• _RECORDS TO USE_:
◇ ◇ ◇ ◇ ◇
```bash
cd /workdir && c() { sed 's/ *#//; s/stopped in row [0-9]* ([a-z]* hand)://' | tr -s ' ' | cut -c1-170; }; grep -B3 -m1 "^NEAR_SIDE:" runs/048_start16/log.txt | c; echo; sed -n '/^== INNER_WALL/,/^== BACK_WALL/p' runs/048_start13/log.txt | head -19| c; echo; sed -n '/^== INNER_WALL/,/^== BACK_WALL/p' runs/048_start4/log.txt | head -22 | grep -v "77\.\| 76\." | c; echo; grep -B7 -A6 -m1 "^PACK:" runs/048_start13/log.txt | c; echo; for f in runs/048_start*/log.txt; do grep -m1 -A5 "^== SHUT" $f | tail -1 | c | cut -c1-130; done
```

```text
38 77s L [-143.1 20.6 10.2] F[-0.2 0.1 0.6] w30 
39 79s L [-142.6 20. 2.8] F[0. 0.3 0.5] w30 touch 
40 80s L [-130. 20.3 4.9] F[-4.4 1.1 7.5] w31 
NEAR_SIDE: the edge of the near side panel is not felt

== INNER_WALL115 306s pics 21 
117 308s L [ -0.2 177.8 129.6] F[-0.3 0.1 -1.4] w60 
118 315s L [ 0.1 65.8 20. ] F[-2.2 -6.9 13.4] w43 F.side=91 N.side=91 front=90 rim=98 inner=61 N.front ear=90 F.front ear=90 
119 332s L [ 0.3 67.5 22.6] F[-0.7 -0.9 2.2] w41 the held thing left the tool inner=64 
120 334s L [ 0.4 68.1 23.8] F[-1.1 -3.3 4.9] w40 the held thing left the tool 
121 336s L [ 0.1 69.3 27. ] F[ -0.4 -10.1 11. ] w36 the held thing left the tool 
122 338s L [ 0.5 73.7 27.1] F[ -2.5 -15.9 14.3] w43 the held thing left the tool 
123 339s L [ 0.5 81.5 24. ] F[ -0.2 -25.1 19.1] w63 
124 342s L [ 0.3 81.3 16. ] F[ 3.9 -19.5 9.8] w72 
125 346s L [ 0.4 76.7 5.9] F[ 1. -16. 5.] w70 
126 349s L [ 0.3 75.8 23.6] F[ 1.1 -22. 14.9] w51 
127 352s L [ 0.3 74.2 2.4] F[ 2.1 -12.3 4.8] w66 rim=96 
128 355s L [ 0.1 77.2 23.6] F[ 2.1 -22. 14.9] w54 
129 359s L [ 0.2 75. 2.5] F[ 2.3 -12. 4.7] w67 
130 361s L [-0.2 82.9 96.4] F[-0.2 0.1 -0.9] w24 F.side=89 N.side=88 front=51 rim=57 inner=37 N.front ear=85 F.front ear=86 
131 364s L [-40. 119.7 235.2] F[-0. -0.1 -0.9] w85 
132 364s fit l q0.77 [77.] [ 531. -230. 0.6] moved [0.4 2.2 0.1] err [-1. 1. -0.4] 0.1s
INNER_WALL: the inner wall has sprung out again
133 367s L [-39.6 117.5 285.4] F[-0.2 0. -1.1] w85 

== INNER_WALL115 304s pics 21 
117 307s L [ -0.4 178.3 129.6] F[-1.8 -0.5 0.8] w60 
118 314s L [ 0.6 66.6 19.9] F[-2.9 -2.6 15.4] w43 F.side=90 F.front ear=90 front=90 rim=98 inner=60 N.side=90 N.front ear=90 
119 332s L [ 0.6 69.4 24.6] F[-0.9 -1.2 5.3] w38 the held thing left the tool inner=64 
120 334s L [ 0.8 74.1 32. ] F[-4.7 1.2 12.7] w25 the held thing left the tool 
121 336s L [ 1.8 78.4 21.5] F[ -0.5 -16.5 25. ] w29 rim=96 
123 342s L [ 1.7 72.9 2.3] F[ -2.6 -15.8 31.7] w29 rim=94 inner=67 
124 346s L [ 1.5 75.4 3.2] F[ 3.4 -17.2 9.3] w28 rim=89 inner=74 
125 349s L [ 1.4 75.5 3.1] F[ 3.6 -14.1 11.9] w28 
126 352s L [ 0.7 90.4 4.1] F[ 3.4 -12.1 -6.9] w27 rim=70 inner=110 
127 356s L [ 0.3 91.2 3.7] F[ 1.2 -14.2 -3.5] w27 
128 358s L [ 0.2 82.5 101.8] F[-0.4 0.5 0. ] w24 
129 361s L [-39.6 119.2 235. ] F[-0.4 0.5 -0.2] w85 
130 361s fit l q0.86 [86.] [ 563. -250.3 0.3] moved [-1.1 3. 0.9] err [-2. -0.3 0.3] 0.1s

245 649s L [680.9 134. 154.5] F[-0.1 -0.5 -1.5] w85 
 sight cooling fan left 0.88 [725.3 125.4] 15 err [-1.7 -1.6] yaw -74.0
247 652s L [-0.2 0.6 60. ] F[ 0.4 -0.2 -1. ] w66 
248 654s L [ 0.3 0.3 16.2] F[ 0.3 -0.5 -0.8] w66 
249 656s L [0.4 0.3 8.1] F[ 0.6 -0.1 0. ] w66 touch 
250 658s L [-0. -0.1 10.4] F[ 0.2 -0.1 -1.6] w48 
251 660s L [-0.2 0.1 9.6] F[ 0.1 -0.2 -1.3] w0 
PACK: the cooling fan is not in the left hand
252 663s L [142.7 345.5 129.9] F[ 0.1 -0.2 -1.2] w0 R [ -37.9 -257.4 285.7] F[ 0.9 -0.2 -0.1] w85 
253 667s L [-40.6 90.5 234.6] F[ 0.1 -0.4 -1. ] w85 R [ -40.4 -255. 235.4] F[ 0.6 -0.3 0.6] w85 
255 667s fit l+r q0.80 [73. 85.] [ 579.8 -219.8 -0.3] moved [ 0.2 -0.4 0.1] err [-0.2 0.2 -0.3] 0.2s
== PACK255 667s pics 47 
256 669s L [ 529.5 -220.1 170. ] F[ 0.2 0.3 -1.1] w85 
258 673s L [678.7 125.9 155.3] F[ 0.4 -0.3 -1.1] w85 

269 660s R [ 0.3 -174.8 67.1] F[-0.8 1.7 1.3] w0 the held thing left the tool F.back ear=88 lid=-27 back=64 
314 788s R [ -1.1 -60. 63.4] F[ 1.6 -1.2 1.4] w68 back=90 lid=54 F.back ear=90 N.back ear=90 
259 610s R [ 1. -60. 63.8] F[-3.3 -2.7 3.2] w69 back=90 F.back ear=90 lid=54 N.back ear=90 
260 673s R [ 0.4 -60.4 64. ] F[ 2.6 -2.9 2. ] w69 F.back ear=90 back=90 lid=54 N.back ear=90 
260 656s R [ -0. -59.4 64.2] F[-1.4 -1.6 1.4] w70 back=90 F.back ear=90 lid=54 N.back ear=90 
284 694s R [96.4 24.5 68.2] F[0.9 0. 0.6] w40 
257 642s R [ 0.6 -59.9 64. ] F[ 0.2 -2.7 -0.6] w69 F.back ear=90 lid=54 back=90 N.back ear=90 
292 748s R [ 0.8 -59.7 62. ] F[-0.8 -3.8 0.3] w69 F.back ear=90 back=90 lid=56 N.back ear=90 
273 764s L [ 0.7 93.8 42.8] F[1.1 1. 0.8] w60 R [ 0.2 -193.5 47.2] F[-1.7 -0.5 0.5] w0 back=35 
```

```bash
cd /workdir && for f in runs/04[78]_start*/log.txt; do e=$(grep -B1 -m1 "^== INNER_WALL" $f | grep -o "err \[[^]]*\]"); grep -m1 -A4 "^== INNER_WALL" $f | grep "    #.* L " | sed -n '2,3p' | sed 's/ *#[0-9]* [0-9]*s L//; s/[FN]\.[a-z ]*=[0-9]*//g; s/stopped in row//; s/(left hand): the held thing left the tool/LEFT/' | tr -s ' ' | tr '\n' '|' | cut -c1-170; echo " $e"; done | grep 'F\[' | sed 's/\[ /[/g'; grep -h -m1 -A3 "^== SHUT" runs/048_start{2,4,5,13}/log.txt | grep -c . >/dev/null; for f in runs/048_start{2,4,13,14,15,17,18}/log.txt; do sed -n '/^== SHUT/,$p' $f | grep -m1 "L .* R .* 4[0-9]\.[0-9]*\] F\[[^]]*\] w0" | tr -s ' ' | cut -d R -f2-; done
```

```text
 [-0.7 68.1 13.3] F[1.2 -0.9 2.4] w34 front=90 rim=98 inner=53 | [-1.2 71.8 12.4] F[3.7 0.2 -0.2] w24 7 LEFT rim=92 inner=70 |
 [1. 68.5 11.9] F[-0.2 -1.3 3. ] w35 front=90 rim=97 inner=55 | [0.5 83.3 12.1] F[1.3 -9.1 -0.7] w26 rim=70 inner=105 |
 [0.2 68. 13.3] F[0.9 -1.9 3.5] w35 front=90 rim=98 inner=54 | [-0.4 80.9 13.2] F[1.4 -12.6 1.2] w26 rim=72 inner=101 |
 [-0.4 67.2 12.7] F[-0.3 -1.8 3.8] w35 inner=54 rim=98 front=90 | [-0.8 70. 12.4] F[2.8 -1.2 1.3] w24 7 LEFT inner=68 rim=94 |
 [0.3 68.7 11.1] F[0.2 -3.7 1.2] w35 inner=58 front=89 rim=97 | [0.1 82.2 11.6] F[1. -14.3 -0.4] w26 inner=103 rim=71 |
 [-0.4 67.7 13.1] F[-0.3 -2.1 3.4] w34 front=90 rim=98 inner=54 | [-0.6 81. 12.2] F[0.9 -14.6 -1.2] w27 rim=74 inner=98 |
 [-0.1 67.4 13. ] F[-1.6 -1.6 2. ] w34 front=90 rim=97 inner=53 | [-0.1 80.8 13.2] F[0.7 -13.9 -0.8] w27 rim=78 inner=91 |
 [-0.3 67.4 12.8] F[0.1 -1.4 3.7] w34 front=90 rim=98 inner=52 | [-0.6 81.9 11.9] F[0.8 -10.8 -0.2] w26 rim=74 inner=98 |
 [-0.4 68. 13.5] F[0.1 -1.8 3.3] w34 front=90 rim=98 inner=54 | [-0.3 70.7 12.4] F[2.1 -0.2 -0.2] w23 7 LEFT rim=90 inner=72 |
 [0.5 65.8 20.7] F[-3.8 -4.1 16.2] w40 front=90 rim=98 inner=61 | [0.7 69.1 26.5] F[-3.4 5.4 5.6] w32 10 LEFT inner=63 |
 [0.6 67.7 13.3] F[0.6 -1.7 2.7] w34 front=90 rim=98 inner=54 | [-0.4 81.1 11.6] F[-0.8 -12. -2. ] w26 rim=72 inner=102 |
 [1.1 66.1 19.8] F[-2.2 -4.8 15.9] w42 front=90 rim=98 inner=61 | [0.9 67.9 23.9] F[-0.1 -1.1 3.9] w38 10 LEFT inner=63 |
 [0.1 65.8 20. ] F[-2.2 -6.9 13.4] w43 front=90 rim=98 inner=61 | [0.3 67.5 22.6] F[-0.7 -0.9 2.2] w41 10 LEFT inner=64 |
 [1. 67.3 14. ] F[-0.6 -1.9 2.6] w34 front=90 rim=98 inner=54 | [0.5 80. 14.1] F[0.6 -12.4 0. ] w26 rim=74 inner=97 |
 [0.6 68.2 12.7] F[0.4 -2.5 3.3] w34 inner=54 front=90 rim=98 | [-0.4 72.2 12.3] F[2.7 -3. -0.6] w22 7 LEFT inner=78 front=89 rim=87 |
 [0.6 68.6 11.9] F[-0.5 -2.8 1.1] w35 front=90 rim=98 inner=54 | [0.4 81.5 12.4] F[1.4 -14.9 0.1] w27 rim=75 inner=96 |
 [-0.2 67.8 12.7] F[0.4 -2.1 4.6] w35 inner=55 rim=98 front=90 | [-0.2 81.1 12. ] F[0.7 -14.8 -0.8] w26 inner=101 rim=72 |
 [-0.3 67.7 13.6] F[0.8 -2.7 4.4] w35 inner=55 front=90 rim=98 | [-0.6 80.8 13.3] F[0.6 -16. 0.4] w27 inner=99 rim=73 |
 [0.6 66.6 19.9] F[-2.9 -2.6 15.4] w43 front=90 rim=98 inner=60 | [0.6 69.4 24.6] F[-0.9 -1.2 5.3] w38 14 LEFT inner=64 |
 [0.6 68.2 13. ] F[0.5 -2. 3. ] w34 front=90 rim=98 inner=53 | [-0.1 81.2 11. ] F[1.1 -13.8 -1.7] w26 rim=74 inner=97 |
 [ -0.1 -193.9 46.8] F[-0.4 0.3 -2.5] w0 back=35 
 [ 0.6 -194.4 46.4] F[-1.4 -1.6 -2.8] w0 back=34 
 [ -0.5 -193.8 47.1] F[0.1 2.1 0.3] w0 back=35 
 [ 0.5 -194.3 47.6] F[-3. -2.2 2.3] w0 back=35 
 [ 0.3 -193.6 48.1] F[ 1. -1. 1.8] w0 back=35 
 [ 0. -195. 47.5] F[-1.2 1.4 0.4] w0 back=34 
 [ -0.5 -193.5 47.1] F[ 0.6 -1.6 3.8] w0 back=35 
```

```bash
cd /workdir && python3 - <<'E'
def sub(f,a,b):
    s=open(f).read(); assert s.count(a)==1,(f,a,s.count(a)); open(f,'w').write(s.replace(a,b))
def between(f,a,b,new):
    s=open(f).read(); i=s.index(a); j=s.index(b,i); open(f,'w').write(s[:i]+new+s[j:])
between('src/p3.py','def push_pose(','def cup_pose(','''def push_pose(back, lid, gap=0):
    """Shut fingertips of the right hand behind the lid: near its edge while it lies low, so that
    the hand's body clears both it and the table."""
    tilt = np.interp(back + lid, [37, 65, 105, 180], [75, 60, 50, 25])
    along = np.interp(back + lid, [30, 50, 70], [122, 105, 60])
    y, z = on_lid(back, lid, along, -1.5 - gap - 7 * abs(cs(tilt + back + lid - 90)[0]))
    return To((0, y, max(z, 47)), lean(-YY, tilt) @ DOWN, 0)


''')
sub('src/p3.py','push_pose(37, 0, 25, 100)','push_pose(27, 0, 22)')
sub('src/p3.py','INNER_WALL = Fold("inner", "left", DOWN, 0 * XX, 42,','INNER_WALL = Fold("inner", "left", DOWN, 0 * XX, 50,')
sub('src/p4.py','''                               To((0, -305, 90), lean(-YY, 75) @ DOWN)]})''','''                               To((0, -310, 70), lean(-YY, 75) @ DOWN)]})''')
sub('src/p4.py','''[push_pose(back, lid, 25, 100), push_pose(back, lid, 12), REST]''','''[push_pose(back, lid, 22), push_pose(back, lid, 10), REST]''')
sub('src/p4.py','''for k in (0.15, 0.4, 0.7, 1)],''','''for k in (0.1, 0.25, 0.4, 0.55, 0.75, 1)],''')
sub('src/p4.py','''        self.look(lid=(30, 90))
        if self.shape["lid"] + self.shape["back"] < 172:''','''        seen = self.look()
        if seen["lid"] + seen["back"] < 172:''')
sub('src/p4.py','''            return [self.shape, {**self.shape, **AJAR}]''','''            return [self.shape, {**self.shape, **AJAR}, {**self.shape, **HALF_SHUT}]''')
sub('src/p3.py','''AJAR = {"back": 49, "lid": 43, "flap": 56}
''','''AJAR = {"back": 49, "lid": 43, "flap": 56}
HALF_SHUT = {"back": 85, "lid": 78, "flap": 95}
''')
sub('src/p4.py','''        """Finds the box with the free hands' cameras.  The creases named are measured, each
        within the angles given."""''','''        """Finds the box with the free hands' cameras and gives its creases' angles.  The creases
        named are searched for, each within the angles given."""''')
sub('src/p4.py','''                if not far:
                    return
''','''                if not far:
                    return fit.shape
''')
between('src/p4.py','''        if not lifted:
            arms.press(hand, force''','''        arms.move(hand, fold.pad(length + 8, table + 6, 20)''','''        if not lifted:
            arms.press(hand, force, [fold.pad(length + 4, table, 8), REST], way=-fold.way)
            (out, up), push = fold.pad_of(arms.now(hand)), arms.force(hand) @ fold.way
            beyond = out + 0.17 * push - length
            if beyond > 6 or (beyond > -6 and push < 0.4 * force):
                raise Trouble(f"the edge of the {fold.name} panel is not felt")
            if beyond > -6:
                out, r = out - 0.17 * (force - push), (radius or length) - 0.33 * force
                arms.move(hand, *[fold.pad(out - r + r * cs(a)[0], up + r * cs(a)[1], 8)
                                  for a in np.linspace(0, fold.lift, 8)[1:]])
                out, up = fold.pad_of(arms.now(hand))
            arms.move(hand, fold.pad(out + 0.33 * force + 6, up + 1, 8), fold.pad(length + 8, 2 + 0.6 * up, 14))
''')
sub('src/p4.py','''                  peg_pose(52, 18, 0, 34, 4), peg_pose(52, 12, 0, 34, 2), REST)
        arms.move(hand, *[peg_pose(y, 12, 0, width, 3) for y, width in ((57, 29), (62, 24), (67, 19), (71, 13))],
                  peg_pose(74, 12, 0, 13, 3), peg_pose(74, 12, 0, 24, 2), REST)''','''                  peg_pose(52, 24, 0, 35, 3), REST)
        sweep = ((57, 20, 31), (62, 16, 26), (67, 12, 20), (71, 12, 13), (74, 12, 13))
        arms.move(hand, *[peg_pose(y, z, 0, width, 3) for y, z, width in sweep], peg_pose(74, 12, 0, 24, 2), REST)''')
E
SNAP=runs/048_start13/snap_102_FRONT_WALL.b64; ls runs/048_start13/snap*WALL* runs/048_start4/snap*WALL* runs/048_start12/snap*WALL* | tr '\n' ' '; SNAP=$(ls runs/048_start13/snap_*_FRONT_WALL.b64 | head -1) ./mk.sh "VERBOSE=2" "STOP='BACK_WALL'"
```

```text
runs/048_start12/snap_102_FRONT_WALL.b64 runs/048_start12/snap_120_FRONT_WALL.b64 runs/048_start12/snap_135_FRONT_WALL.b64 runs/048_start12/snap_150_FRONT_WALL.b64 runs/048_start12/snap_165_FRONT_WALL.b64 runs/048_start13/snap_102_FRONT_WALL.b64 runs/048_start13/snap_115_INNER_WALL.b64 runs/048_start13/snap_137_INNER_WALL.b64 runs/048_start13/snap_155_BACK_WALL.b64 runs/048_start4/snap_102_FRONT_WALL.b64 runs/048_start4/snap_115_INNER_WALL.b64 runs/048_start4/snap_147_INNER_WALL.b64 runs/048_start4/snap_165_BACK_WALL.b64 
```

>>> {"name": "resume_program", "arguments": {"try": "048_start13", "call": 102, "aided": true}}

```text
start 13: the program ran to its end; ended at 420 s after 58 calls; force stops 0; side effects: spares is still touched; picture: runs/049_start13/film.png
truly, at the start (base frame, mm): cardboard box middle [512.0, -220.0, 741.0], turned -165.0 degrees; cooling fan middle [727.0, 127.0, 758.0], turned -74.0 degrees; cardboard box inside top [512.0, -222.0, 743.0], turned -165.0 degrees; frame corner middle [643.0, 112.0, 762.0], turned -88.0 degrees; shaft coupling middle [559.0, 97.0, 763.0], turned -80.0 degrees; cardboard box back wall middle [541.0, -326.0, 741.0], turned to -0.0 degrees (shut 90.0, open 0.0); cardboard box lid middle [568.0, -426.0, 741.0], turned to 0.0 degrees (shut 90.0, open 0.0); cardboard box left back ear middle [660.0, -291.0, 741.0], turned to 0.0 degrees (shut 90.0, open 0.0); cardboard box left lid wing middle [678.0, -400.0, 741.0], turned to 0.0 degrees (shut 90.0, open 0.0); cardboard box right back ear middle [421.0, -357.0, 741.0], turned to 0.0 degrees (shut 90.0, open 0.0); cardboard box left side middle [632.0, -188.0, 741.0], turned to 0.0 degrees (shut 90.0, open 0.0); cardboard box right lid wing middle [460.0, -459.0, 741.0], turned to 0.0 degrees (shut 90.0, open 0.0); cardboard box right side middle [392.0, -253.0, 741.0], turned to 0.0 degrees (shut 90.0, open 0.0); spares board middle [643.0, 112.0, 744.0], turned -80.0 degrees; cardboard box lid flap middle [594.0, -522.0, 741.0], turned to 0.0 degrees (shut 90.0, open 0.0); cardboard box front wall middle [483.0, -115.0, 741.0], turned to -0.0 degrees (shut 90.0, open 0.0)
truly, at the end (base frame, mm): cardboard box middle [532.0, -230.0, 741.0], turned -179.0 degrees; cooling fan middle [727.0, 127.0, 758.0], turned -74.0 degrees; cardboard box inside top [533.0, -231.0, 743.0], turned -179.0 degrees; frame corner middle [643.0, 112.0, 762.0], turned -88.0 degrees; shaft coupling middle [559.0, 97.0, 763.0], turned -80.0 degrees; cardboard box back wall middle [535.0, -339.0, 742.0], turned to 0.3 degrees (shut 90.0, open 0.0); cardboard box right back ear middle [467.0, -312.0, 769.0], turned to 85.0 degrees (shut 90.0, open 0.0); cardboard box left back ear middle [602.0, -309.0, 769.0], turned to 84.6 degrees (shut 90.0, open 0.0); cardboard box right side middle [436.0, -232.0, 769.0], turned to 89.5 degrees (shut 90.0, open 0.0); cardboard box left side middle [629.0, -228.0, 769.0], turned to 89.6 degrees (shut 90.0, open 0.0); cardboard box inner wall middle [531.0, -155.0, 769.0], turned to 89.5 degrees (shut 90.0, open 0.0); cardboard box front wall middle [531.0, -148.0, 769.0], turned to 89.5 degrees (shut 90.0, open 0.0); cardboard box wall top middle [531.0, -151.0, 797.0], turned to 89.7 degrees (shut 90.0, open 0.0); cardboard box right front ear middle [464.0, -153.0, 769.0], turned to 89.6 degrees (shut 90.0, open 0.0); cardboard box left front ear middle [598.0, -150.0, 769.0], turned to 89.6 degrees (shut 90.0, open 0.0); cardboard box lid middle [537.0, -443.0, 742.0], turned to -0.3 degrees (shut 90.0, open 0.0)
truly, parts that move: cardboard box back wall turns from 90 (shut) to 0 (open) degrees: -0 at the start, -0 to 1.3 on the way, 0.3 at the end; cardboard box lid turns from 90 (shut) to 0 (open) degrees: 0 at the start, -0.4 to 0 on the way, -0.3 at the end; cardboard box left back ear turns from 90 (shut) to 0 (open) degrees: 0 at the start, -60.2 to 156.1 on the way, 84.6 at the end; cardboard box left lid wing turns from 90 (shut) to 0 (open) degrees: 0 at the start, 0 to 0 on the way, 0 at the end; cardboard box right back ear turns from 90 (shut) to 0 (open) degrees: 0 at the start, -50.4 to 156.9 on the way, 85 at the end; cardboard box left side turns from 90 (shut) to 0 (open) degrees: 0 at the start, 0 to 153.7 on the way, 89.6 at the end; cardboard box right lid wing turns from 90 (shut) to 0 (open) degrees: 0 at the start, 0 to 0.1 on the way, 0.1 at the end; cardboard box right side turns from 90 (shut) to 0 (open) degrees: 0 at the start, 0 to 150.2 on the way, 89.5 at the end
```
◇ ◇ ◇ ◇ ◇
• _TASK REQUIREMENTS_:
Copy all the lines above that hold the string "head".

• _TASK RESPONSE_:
cd /workdir && c() { sed 's/ *#//; s/stopped in row [0-9]* ([a-z]* hand)://' | tr -s ' ' | cut -c1-170; }; grep -B3 -m1 "^NEAR_SIDE:" runs/048_start16/log.txt | c; echo; sed -n '/^== INNER_WALL/,/^== BACK_WALL/p' runs/048_start13/log.txt | head -19| c; echo; sed -n '/^== INNER_WALL/,/^== BACK_WALL/p' runs/048_start4/log.txt | head -22 | grep -v "77\.\| 76\." | c; echo; grep -B7 -A6 -m1 "^PACK:" runs/048_start13/log.txt | c; echo; for f in runs/048_start*/log.txt; do grep -m1 -A5 "^== SHUT" $f | tail -1 | c | cut -c1-130; done
SNAP=runs/048_start13/snap_102_FRONT_WALL.b64; ls runs/048_start13/snap*WALL* runs/048_start4/snap*WALL* runs/048_start12/snap*WALL* | tr '\n' ' '; SNAP=$(ls runs/048_start13/snap_*_FRONT_WALL.b64 | head -1) ./mk.sh "VERBOSE=2" "STOP='BACK_WALL'"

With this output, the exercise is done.